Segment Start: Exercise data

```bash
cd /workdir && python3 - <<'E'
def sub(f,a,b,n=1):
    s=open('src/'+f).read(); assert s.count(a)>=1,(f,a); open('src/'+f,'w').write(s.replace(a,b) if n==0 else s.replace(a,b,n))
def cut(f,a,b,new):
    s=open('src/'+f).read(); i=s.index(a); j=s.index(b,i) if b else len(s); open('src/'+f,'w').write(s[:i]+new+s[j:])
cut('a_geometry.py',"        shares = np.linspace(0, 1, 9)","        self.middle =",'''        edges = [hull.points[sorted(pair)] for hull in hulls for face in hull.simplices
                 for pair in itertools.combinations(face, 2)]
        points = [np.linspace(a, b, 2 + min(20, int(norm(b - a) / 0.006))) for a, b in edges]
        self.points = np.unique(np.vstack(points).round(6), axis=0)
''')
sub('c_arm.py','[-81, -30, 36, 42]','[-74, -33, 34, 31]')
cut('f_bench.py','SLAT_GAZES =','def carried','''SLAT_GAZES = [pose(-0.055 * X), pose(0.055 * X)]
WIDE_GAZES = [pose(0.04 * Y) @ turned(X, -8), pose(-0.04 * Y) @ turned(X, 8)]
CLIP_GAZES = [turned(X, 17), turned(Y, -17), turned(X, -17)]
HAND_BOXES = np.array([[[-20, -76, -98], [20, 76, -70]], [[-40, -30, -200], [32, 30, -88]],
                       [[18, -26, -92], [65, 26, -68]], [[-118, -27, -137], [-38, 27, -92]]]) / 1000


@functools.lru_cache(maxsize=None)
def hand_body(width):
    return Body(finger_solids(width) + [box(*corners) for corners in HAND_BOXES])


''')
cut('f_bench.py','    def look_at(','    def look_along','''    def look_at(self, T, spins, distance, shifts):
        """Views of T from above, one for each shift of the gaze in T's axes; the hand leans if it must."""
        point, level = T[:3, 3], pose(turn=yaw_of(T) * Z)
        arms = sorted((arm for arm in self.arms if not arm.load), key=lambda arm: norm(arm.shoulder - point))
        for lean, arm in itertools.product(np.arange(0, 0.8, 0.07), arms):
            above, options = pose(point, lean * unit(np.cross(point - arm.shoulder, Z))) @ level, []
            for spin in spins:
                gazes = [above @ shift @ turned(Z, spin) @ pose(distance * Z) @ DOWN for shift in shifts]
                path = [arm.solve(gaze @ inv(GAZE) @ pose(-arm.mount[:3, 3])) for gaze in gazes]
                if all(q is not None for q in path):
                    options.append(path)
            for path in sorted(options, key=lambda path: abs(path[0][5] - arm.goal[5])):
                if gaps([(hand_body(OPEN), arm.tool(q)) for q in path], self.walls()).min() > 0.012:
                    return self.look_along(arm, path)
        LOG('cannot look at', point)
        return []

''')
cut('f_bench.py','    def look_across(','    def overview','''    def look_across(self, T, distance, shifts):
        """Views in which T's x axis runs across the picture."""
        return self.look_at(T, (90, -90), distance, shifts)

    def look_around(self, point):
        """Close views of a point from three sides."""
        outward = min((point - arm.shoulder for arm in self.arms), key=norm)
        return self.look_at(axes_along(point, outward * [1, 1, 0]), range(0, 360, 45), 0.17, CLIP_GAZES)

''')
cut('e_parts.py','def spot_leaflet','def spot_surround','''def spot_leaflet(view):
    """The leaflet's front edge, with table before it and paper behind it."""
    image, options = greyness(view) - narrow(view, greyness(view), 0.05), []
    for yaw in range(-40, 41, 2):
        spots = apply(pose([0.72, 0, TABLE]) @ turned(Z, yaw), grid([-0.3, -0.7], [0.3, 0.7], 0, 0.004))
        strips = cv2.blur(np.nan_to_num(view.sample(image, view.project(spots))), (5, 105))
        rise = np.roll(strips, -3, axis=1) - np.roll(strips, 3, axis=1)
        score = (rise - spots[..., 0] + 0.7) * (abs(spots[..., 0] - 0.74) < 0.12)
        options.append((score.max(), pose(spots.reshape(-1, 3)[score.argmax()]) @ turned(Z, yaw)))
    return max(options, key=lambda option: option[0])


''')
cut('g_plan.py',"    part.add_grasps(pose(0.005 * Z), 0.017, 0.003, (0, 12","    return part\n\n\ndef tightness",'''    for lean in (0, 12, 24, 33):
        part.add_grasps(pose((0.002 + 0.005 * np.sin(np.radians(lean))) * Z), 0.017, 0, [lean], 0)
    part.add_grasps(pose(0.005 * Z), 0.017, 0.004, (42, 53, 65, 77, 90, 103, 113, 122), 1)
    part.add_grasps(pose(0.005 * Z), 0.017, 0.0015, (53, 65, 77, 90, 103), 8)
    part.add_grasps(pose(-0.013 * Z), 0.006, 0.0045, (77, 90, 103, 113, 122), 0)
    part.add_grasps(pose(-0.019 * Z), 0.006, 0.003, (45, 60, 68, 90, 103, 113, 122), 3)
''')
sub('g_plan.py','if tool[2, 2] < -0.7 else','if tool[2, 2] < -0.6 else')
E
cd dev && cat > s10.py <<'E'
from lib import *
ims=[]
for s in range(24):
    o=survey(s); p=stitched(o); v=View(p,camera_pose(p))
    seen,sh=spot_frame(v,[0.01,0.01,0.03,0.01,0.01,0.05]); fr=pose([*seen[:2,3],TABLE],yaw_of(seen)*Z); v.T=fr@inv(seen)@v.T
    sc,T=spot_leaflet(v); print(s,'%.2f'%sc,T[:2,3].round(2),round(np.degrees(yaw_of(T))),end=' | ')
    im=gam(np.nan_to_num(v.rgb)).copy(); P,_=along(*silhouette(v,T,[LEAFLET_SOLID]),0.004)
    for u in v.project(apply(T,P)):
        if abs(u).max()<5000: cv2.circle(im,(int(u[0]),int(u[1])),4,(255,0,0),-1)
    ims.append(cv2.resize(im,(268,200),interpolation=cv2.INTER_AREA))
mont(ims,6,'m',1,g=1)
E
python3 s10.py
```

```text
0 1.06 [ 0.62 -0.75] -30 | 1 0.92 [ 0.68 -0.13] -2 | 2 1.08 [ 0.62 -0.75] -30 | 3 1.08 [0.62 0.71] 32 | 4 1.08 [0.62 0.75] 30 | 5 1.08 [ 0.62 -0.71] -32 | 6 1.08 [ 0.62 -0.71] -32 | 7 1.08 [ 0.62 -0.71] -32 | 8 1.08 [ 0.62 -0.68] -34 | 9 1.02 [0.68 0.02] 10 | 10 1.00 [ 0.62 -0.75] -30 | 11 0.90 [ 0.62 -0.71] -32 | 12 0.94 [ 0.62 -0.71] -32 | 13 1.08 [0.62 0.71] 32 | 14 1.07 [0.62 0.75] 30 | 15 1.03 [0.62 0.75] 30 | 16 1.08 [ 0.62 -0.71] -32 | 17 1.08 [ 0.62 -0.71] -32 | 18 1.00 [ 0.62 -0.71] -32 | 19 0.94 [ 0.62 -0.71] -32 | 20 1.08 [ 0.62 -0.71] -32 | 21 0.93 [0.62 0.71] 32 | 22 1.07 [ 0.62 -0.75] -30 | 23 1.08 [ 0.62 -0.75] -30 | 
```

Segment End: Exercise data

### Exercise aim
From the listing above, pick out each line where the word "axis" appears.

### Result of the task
        self.points = np.unique(np.vstack(points).round(6), axis=0)
        """Views in which T's x axis runs across the picture."""
        rise = np.roll(strips, -3, axis=1) - np.roll(strips, 3, axis=1)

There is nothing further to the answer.